I didn't want to be there because somewhere in that same building, Marcus Cross was having a bullet fished from his thigh. I didn't want to be the person identified as his daughter. I didn't want someone to see my name on the chart and to be asked if I was the next of kin.
But Rio said we had to go, and his tone told me my well-being was non-negotiable.
My own family never insisted on anything for my sake.
Rio stood just outside the curtain the entire time, close enough that I could feel his presence through the fabric.
That is what people do when they love you.
Anton drove us all home after. It was mostly silence, though not an uncomfortable one, more of an exhausted one. For most of the ride, I felt a combination of shock and numbness, as if I had poured every ounce of courage, wit and energy into making that all happen.
At some point, Rio's hand found mine across the backseat.
He didn't say anything. He just found my hand, held it, keeping his eyes on the road.
But I looked down at our hands for a moment.
I have spent so much of my life alone in cars. Driving away from things. Planning exits. Counting tips into a coat lining and telling myself that Wisconsin and freedom were waiting and that one day I'd get there.
I wasn't driving away from anything tonight.
I was going home.
When we arrive back at Rio's, Santi is on the couch with Theo, half asleep against his shoulder.
Owen is cross-legged on the floor watching the TV.
Kat sips tea next to him, her legs curled under herself on the sofa.
And on the large dog bed in the corner, Tina is curled up between Santi's Belgian Malinois and his toy poodle — all three of them a warm tangle of paws and ears, completely unconscious.

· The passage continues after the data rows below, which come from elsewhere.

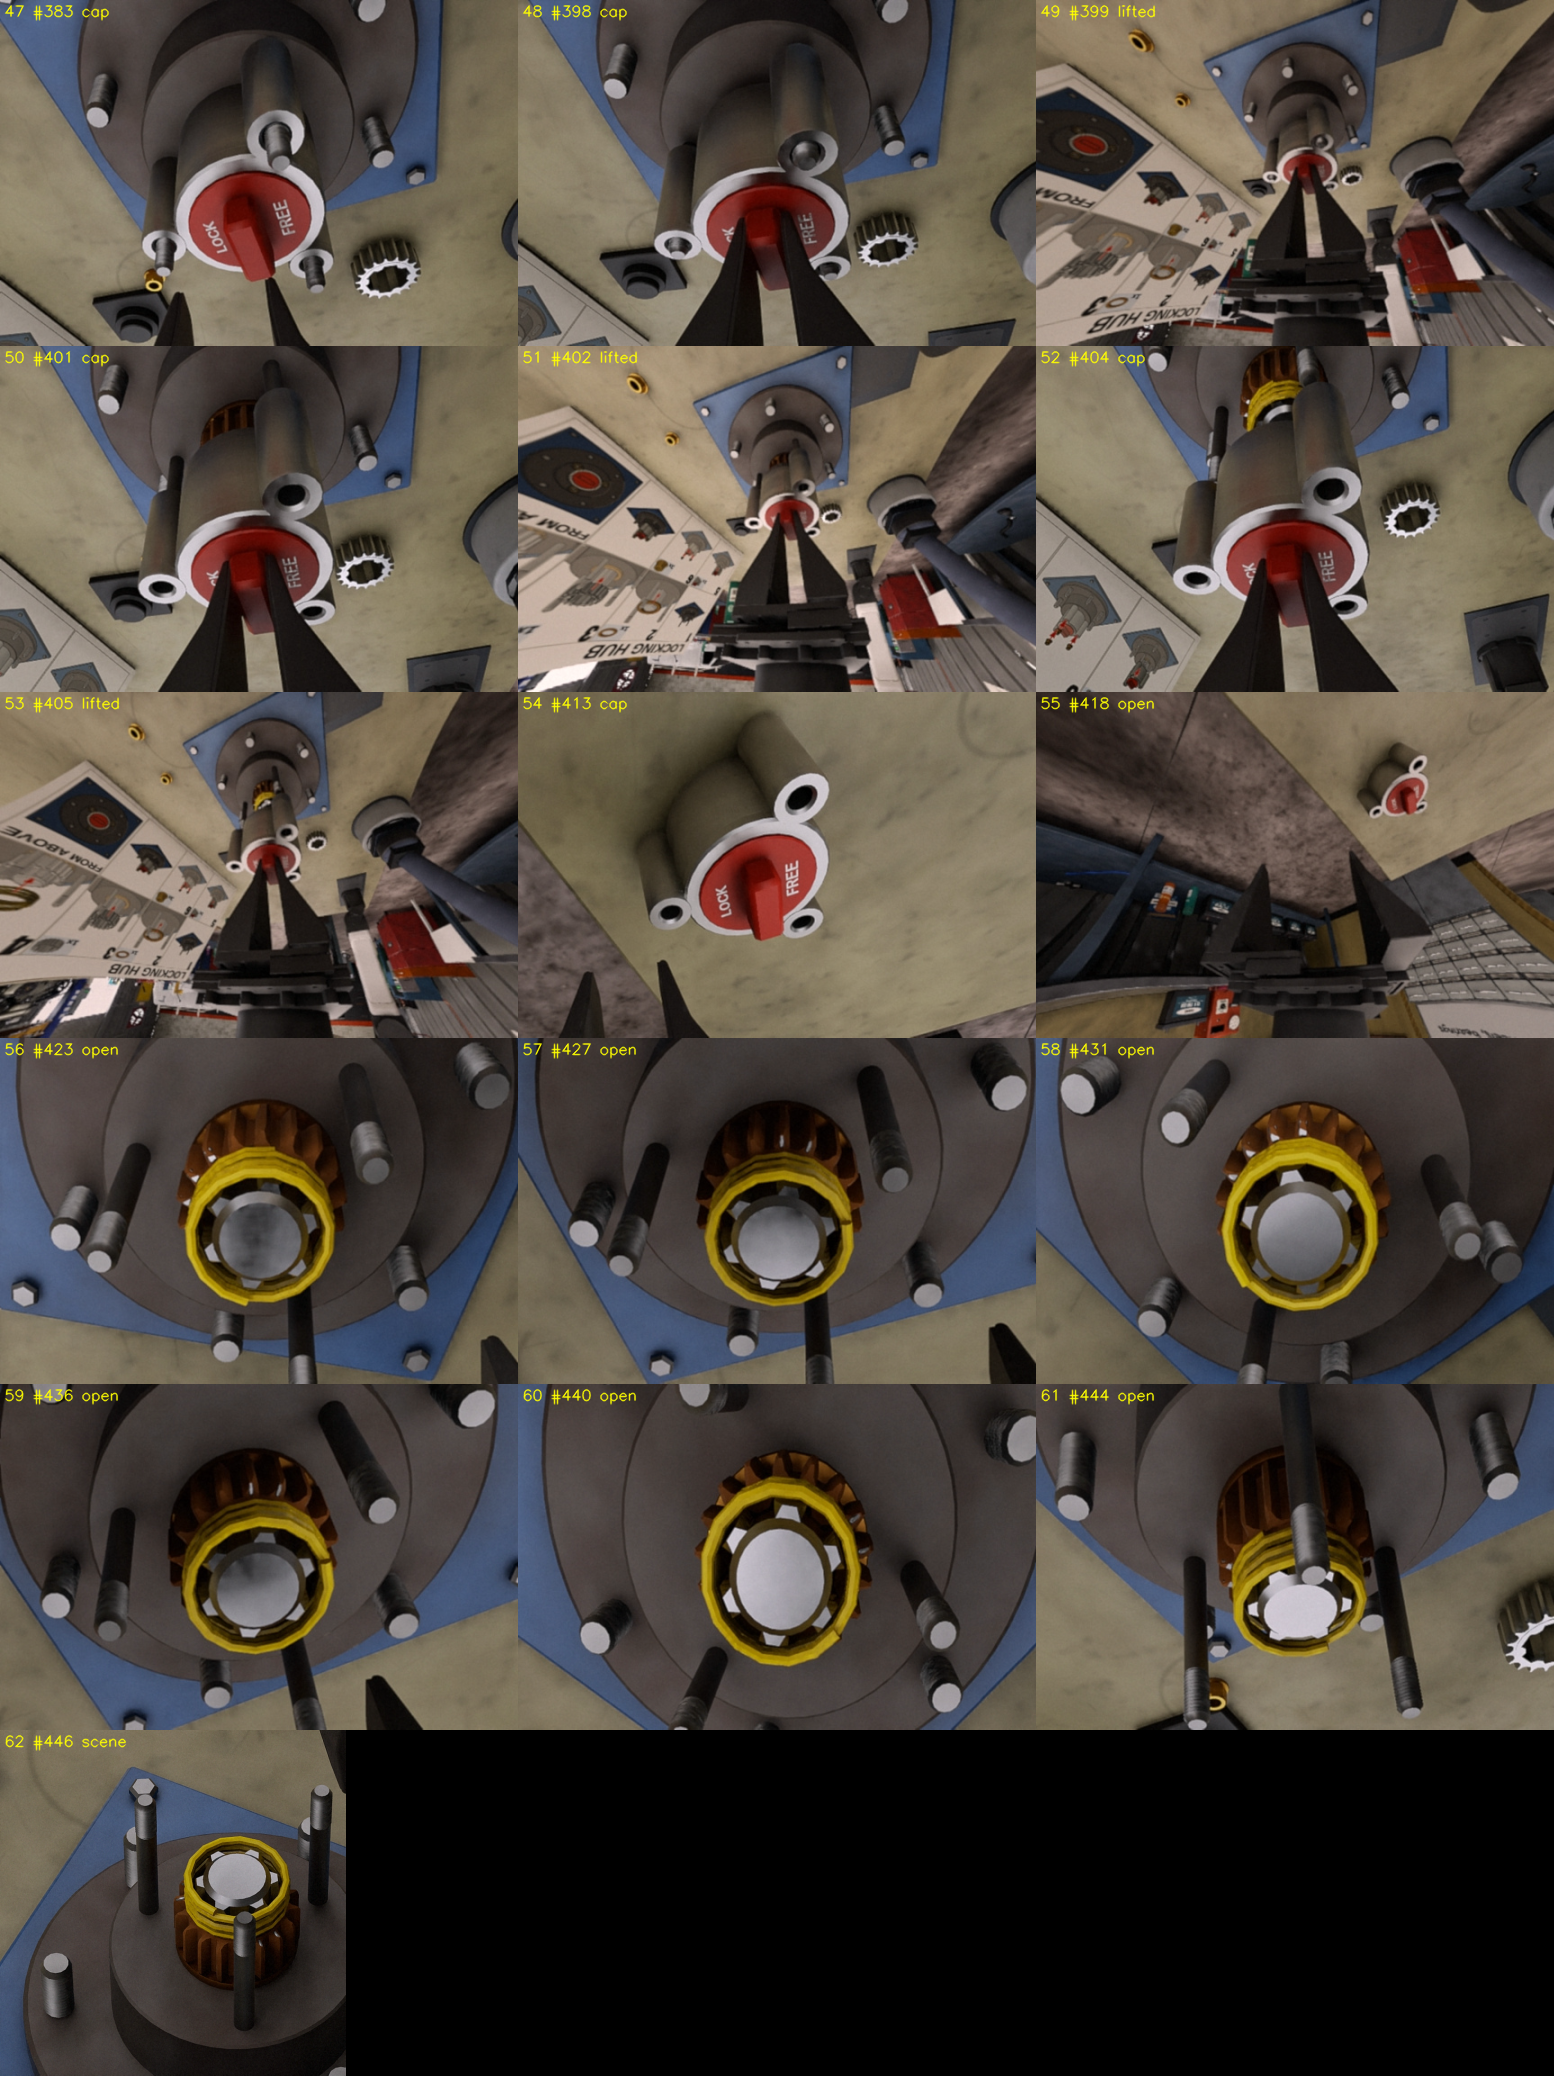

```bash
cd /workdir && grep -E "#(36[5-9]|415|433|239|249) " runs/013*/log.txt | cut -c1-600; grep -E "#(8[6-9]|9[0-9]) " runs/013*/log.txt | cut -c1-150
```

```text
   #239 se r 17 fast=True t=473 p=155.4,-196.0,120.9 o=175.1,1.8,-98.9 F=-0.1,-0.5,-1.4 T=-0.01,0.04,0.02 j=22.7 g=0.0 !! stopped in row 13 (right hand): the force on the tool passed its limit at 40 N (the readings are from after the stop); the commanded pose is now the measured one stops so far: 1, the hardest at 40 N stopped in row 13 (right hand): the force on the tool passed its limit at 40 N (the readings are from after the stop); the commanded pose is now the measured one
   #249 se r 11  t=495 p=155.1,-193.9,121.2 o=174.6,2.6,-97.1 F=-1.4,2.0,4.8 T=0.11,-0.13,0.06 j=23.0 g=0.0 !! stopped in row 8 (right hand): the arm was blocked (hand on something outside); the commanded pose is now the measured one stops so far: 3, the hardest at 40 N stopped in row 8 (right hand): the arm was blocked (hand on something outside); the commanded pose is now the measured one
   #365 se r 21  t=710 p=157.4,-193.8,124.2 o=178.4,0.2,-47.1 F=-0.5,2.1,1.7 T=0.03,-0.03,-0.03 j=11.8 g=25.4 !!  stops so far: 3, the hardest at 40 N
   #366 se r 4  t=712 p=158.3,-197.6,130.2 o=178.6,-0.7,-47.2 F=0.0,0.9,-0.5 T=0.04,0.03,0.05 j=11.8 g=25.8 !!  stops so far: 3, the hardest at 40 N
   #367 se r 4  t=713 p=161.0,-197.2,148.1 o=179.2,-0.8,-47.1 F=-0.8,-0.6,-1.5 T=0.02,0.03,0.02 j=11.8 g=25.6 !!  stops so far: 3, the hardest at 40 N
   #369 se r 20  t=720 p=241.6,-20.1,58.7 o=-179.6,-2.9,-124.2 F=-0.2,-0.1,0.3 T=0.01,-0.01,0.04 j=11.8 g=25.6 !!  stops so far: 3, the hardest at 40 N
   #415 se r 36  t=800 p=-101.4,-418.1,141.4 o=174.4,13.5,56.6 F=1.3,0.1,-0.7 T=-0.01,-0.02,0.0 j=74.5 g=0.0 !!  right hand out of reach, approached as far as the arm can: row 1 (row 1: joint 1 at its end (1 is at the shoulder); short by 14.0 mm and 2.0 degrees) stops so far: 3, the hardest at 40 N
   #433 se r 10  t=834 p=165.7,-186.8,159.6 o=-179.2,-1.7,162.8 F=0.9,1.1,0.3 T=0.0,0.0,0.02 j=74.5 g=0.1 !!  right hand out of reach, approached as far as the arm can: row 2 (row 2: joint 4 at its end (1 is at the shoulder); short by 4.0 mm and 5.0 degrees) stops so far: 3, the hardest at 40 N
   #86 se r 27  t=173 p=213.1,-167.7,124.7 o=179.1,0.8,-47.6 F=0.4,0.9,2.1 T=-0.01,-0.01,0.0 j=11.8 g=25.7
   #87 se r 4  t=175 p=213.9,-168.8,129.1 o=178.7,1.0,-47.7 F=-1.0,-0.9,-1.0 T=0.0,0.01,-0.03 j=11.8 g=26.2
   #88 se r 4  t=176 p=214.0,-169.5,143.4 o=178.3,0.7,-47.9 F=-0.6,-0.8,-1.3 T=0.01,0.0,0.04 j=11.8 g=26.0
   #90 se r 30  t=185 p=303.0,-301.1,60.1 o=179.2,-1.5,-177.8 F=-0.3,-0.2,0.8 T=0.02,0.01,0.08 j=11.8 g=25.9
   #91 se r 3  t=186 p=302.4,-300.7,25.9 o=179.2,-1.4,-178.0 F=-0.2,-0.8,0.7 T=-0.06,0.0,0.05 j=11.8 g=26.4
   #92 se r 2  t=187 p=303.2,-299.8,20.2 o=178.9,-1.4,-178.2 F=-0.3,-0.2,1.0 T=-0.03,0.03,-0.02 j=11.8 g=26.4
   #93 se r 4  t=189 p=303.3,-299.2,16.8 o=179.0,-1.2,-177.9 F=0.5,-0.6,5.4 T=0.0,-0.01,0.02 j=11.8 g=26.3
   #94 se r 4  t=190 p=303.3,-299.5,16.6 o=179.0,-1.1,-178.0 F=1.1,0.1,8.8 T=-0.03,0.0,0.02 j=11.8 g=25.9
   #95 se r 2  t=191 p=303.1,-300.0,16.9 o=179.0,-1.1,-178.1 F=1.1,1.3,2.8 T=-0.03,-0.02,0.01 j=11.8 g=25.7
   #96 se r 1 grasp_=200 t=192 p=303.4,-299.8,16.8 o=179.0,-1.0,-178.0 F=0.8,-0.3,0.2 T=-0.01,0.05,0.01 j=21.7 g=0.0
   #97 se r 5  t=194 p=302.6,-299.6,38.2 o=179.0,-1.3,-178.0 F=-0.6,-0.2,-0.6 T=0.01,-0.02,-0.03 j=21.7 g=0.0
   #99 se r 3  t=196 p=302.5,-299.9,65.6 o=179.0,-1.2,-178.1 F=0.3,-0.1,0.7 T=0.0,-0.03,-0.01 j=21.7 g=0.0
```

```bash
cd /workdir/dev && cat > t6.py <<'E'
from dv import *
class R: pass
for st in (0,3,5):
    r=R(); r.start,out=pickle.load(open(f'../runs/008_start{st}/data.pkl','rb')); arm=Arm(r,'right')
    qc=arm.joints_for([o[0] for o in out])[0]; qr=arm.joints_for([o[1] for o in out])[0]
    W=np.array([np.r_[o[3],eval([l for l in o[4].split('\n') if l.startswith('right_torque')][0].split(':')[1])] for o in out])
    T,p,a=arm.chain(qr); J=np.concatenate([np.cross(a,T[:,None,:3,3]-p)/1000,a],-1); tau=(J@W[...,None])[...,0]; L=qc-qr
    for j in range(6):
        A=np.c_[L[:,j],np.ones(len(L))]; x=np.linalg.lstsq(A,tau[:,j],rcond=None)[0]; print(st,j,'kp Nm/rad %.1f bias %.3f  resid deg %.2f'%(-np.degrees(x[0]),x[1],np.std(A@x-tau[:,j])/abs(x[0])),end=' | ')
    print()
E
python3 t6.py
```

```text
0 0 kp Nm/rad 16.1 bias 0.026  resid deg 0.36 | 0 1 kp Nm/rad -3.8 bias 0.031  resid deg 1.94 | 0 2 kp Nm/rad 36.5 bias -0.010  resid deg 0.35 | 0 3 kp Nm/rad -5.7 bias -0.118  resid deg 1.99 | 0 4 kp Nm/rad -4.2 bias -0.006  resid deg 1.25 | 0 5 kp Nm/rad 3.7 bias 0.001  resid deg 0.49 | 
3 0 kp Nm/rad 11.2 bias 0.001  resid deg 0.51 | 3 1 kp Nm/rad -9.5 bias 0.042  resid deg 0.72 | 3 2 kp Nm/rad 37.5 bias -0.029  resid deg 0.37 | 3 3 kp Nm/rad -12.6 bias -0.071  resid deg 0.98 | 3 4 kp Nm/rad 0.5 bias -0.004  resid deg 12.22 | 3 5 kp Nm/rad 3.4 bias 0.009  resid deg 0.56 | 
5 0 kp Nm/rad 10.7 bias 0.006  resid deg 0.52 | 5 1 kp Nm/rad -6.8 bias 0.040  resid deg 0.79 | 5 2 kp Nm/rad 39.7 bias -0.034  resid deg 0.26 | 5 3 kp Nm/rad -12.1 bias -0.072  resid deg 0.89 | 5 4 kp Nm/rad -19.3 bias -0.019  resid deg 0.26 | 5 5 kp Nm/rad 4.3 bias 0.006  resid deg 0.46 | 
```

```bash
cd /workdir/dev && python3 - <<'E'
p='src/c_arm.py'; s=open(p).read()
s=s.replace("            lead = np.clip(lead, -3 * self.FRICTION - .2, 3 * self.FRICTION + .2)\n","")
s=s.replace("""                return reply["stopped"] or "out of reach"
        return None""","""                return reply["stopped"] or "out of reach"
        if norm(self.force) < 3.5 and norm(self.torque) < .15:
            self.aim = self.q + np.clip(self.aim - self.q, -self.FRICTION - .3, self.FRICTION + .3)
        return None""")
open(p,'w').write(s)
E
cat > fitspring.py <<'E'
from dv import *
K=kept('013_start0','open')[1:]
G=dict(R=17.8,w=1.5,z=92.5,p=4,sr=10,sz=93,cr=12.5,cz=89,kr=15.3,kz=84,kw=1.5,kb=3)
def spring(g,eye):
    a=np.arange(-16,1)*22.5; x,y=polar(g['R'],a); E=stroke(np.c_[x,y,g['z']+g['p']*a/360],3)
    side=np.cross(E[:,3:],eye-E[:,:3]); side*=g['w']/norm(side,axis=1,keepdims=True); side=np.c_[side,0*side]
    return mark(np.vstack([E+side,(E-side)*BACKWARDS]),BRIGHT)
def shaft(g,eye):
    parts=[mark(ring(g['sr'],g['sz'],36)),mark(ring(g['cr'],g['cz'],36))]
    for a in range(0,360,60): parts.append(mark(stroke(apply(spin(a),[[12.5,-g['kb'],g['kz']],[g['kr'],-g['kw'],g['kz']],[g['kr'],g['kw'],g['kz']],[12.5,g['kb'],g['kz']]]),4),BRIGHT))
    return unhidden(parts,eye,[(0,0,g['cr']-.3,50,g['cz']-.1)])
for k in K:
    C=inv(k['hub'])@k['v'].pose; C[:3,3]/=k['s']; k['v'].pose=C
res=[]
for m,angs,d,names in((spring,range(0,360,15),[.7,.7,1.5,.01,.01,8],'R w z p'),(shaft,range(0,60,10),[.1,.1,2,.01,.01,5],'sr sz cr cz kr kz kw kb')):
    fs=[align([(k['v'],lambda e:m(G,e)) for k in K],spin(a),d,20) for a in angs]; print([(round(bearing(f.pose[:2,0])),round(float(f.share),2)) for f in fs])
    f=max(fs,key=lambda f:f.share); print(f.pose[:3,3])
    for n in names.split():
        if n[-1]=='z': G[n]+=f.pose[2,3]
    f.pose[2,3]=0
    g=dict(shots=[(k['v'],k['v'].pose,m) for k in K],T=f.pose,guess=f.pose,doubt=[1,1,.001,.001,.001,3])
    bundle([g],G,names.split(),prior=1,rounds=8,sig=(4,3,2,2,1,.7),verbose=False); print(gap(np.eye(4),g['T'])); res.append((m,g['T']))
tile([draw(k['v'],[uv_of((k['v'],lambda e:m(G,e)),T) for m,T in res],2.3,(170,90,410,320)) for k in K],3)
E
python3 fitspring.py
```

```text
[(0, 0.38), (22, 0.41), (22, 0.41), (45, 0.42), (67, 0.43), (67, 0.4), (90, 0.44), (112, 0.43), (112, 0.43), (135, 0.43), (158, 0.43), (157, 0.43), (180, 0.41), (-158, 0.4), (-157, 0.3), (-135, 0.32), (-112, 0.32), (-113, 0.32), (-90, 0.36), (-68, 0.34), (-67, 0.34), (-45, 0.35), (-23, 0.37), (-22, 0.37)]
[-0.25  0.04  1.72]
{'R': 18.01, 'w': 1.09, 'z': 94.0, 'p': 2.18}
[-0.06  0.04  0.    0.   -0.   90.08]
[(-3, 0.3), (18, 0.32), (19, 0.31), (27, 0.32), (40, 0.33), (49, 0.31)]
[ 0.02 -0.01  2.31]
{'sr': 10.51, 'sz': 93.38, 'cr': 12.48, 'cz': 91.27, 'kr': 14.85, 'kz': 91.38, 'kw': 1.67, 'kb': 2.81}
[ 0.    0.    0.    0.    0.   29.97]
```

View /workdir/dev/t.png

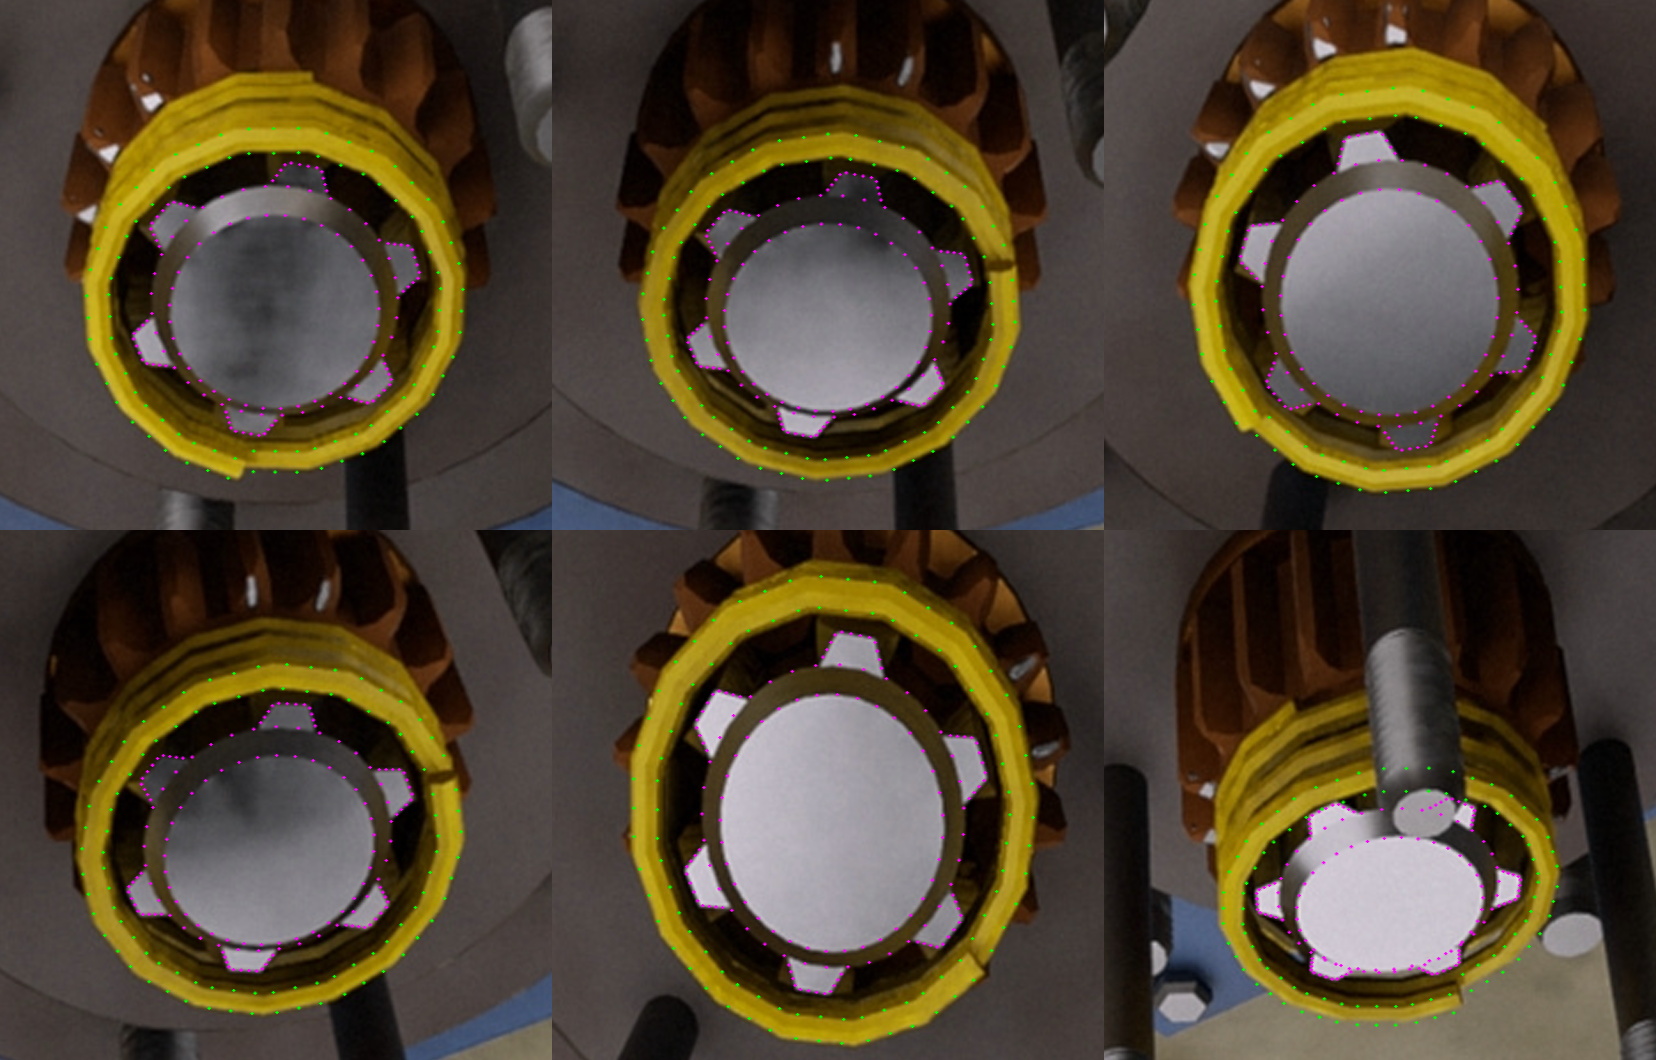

Tina soon lifts her head at the sound of the door, and her tail thumps when she sees me, but she doesn't bother to leave her cocoon. And honestly, that's the happiest thing that's happened today. My dog, finally fully relaxed, not needing me because there's comfort somewhere else.
I stop in the doorway and soak it all in.
I left this house tonight without telling anyone and I come back to this. A family closed ranks without being asked and made sure my dog was warm and fed and not alone.
Nobody called me to check if that was okay. Nobody waited to be invited. Someone along the way realized that Tina was alone and knew she wouldn’t want to be, so they came.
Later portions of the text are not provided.